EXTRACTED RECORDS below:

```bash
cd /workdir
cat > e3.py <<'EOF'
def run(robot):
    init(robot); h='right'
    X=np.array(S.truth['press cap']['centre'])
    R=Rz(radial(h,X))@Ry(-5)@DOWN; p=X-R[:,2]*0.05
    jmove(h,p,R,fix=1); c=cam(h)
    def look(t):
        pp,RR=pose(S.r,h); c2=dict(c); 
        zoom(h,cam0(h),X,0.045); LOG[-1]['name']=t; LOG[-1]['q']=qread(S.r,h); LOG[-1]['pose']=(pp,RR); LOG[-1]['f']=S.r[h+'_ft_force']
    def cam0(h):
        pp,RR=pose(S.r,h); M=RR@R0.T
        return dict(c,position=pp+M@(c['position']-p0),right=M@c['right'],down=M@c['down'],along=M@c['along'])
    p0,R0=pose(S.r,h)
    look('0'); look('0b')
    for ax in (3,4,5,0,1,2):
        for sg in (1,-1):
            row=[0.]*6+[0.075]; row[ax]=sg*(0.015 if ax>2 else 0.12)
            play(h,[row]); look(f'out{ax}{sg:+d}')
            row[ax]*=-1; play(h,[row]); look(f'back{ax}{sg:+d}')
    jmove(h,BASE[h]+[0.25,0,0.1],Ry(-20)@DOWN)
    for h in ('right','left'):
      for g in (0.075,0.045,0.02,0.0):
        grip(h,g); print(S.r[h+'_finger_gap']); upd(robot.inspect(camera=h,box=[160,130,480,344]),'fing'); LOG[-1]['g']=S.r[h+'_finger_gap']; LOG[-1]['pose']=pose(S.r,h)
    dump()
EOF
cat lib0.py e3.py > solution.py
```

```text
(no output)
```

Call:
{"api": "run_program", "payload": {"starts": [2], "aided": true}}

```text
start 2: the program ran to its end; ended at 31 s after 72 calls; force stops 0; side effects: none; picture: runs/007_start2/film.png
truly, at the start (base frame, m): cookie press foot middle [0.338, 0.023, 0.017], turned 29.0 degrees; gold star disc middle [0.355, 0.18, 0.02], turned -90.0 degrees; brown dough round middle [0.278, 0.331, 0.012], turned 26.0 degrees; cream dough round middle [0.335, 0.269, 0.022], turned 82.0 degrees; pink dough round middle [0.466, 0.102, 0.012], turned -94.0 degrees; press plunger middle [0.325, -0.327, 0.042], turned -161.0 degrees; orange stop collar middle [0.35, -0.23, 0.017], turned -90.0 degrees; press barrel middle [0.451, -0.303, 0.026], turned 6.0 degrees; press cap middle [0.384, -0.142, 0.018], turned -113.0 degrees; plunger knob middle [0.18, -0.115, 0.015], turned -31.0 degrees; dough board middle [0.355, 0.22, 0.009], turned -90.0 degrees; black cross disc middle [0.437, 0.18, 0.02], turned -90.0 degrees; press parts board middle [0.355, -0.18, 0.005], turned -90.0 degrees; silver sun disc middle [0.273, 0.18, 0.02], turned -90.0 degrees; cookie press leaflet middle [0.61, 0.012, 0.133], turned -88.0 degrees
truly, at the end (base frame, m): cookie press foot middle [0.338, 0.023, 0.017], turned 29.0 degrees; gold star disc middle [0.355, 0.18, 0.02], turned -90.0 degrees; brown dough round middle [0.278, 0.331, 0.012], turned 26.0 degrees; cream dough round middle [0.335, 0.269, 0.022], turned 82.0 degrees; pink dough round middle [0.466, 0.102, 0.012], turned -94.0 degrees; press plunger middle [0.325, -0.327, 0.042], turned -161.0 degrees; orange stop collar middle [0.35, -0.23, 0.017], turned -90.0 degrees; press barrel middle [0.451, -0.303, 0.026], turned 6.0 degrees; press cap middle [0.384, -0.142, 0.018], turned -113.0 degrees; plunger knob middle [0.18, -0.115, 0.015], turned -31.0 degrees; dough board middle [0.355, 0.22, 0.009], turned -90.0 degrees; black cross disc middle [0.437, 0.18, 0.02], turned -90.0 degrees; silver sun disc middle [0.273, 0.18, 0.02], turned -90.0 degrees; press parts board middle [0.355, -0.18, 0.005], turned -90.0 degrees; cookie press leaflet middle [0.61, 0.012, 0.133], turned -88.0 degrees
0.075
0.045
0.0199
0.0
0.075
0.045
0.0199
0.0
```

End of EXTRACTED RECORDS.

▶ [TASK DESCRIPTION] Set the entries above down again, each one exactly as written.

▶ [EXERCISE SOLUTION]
```bash
cd /workdir
cat > e3.py <<'EOF'
def run(robot):
    init(robot); h='right'
    X=np.array(S.truth['press cap']['centre'])
    R=Rz(radial(h,X))@Ry(-5)@DOWN; p=X-R[:,2]*0.05
    jmove(h,p,R,fix=1); c=cam(h)
    def look(t):
        pp,RR=pose(S.r,h); c2=dict(c); 
        zoom(h,cam0(h),X,0.045); LOG[-1]['name']=t; LOG[-1]['q']=qread(S.r,h); LOG[-1]['pose']=(pp,RR); LOG[-1]['f']=S.r[h+'_ft_force']
    def cam0(h):
        pp,RR=pose(S.r,h); M=RR@R0.T
        return dict(c,position=pp+M@(c['position']-p0),right=M@c['right'],down=M@c['down'],along=M@c['along'])
    p0,R0=pose(S.r,h)
    look('0'); look('0b')
    for ax in (3,4,5,0,1,2):
        for sg in (1,-1):
            row=[0.]*6+[0.075]; row[ax]=sg*(0.015 if ax>2 else 0.12)
            play(h,[row]); look(f'out{ax}{sg:+d}')
            row[ax]*=-1; play(h,[row]); look(f'back{ax}{sg:+d}')
    jmove(h,BASE[h]+[0.25,0,0.1],Ry(-20)@DOWN)
    for h in ('right','left'):
      for g in (0.075,0.045,0.02,0.0):
        grip(h,g); print(S.r[h+'_finger_gap']); upd(robot.inspect(camera=h,box=[160,130,480,344]),'fing'); LOG[-1]['g']=S.r[h+'_finger_gap']; LOG[-1]['pose']=pose(S.r,h)
    dump()
EOF
cat lib0.py e3.py > solution.py
```

```text
(no output)
```

Call:
{"api": "run_program", "payload": {"starts": [2], "aided": true}}

```text
start 2: the program ran to its end; ended at 31 s after 72 calls; force stops 0; side effects: none; picture: runs/007_start2/film.png
truly, at the start (base frame, m): cookie press foot middle [0.338, 0.023, 0.017], turned 29.0 degrees; gold star disc middle [0.355, 0.18, 0.02], turned -90.0 degrees; brown dough round middle [0.278, 0.331, 0.012], turned 26.0 degrees; cream dough round middle [0.335, 0.269, 0.022], turned 82.0 degrees; pink dough round middle [0.466, 0.102, 0.012], turned -94.0 degrees; press plunger middle [0.325, -0.327, 0.042], turned -161.0 degrees; orange stop collar middle [0.35, -0.23, 0.017], turned -90.0 degrees; press barrel middle [0.451, -0.303, 0.026], turned 6.0 degrees; press cap middle [0.384, -0.142, 0.018], turned -113.0 degrees; plunger knob middle [0.18, -0.115, 0.015], turned -31.0 degrees; dough board middle [0.355, 0.22, 0.009], turned -90.0 degrees; black cross disc middle [0.437, 0.18, 0.02], turned -90.0 degrees; press parts board middle [0.355, -0.18, 0.005], turned -90.0 degrees; silver sun disc middle [0.273, 0.18, 0.02], turned -90.0 degrees; cookie press leaflet middle [0.61, 0.012, 0.133], turned -88.0 degrees
truly, at the end (base frame, m): cookie press foot middle [0.338, 0.023, 0.017], turned 29.0 degrees; gold star disc middle [0.355, 0.18, 0.02], turned -90.0 degrees; brown dough round middle [0.278, 0.331, 0.012], turned 26.0 degrees; cream dough round middle [0.335, 0.269, 0.022], turned 82.0 degrees; pink dough round middle [0.466, 0.102, 0.012], turned -94.0 degrees; press plunger middle [0.325, -0.327, 0.042], turned -161.0 degrees; orange stop collar middle [0.35, -0.23, 0.017], turned -90.0 degrees; press barrel middle [0.451, -0.303, 0.026], turned 6.0 degrees; press cap middle [0.384, -0.142, 0.018], turned -113.0 degrees; plunger knob middle [0.18, -0.115, 0.015], turned -31.0 degrees; dough board middle [0.355, 0.22, 0.009], turned -90.0 degrees; black cross disc middle [0.437, 0.18, 0.02], turned -90.0 degrees; silver sun disc middle [0.273, 0.18, 0.02], turned -90.0 degrees; press parts board middle [0.355, -0.18, 0.005], turned -90.0 degrees; cookie press leaflet middle [0.61, 0.012, 0.133], turned -88.0 degrees
0.075
0.045
0.0199
0.0
0.075
0.045
0.0199
0.0
```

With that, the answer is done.